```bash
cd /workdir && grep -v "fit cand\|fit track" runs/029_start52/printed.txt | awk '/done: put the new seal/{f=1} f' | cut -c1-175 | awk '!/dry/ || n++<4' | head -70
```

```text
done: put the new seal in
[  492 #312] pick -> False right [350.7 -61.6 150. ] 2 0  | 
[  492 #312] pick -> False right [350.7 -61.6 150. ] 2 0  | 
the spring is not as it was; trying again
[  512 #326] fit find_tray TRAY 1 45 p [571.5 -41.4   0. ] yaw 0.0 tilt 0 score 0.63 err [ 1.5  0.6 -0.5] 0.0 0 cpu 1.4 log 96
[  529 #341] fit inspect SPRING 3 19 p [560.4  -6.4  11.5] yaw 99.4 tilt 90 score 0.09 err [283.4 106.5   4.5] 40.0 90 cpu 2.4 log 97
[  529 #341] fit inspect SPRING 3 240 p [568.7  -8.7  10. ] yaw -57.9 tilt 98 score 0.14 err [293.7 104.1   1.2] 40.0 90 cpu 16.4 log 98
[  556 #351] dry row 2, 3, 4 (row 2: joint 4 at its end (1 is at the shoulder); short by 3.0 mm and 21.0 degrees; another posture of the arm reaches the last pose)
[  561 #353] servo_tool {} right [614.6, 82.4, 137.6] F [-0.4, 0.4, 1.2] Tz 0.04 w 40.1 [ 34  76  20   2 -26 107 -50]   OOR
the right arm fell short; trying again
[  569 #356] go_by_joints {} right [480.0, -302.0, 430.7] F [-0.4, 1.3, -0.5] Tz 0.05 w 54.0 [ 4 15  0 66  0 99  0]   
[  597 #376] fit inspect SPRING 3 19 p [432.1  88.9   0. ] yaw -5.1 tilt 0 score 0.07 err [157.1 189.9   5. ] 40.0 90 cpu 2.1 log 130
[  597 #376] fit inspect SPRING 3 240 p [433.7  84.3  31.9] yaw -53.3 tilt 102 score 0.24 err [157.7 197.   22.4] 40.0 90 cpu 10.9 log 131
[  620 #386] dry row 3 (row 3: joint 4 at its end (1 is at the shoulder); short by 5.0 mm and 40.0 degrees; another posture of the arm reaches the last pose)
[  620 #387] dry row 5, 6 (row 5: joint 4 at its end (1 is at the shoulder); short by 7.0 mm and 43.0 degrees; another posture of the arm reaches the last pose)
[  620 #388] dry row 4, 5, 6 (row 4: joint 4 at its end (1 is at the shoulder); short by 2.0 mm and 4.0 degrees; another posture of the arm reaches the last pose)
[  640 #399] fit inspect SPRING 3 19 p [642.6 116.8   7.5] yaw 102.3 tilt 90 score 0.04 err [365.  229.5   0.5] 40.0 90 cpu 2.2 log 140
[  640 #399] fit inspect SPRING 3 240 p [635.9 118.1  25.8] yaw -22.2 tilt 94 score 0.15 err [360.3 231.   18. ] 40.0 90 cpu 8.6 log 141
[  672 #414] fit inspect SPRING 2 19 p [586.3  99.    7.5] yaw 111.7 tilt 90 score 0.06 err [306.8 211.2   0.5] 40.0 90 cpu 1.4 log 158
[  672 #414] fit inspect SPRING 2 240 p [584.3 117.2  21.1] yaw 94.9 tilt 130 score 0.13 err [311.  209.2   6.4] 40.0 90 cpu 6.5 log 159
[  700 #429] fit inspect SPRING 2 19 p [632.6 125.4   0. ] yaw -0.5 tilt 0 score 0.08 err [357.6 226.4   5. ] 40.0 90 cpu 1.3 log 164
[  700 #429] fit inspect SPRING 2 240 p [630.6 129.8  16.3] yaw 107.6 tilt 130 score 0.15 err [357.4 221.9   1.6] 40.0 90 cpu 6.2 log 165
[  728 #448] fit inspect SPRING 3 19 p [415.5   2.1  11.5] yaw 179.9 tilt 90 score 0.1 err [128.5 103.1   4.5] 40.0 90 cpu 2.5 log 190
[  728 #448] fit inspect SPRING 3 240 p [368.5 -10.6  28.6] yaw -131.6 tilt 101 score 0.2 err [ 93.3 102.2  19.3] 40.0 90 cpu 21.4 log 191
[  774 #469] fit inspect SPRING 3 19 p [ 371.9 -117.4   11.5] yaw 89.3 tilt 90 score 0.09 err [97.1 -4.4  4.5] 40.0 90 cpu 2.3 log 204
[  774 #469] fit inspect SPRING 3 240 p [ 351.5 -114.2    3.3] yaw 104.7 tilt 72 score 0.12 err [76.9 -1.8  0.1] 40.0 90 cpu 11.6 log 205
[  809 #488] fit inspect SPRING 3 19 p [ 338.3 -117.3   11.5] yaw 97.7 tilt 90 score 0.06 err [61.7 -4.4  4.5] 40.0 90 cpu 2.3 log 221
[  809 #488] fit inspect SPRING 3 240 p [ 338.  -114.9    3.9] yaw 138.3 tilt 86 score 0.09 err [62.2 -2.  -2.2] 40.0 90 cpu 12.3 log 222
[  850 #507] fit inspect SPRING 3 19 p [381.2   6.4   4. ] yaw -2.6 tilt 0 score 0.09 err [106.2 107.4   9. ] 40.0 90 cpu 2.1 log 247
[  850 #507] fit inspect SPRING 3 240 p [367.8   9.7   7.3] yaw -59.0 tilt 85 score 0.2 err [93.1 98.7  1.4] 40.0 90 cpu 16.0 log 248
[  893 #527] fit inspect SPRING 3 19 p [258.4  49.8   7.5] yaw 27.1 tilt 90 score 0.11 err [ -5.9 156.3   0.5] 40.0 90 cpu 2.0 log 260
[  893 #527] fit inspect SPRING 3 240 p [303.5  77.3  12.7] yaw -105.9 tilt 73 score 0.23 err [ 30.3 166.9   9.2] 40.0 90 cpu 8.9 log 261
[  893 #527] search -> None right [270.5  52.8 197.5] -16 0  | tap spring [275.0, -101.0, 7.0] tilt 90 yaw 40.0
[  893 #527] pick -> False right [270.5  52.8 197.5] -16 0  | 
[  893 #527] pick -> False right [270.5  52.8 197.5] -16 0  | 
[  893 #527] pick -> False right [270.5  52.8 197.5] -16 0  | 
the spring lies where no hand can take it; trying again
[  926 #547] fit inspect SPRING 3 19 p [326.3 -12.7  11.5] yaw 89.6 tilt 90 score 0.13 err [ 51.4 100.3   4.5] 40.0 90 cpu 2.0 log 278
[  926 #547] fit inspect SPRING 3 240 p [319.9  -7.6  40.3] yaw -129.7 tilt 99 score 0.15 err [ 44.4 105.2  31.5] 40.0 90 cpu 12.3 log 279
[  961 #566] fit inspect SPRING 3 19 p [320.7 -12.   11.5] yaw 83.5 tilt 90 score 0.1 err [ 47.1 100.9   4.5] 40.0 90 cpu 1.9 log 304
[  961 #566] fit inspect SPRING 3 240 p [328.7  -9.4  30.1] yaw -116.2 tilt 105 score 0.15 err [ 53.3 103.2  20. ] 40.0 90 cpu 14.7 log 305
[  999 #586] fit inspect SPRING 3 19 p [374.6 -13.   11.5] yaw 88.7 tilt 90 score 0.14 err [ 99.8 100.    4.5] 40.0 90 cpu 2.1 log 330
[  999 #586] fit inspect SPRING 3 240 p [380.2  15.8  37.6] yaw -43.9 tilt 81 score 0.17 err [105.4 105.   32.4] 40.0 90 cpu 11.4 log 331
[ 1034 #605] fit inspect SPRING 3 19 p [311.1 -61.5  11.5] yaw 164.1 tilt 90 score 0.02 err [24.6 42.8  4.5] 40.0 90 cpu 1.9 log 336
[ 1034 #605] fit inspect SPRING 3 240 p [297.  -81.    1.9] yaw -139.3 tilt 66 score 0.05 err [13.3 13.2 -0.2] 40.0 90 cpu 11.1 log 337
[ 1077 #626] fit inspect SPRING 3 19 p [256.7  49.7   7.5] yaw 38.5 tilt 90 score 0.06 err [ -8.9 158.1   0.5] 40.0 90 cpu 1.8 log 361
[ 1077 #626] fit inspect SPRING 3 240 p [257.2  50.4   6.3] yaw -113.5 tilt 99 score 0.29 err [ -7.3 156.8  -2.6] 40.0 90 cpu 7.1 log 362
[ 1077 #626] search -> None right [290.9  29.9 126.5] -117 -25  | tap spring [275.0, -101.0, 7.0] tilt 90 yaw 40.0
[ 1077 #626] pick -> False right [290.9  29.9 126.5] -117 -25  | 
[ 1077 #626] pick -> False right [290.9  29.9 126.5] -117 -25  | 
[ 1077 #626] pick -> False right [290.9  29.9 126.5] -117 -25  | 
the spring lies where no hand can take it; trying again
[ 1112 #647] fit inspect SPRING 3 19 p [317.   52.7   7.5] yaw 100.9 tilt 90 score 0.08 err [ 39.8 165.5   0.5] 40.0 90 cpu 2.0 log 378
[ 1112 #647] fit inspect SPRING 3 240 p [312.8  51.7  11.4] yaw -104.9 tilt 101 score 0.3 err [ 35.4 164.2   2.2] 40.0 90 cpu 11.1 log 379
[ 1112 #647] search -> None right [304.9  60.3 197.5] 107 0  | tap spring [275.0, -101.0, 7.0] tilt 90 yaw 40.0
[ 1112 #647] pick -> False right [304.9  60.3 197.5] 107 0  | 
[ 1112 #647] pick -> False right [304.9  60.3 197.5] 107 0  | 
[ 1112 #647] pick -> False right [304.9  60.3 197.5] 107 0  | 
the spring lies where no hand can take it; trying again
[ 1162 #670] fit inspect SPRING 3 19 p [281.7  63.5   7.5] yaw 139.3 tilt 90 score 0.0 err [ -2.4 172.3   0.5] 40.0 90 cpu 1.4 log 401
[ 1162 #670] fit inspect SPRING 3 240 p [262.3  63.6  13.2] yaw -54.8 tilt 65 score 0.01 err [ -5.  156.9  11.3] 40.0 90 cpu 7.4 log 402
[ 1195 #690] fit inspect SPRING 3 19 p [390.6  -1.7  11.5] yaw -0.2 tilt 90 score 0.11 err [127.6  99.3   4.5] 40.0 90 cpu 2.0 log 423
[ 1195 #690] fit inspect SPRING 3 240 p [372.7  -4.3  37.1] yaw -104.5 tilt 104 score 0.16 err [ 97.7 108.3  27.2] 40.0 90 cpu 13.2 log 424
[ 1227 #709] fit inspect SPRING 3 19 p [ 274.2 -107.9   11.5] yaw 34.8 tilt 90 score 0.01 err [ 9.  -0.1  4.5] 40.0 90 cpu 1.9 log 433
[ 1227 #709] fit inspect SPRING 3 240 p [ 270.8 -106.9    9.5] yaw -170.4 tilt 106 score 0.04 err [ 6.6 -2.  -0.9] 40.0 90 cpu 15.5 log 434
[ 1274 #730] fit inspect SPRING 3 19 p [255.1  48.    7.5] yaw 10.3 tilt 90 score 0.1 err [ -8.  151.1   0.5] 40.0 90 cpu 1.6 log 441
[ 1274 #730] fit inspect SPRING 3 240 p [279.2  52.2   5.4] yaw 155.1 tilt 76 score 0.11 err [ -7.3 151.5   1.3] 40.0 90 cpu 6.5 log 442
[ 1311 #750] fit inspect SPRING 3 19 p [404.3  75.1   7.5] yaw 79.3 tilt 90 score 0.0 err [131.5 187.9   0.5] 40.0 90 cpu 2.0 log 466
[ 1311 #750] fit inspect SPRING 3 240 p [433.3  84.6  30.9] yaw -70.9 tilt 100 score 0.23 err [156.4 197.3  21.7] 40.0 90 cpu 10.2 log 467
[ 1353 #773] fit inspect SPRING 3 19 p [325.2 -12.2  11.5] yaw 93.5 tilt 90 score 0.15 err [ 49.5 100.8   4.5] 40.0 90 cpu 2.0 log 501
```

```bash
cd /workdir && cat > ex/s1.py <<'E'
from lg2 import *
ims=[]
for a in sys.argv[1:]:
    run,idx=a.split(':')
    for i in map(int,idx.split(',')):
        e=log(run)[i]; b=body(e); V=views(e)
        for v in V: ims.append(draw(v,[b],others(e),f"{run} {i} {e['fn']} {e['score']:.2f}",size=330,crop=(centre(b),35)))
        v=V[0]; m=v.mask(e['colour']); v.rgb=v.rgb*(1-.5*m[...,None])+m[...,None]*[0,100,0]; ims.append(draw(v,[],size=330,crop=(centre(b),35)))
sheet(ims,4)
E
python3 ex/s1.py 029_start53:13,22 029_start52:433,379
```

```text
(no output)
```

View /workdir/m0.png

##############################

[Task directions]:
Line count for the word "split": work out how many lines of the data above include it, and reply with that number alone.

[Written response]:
2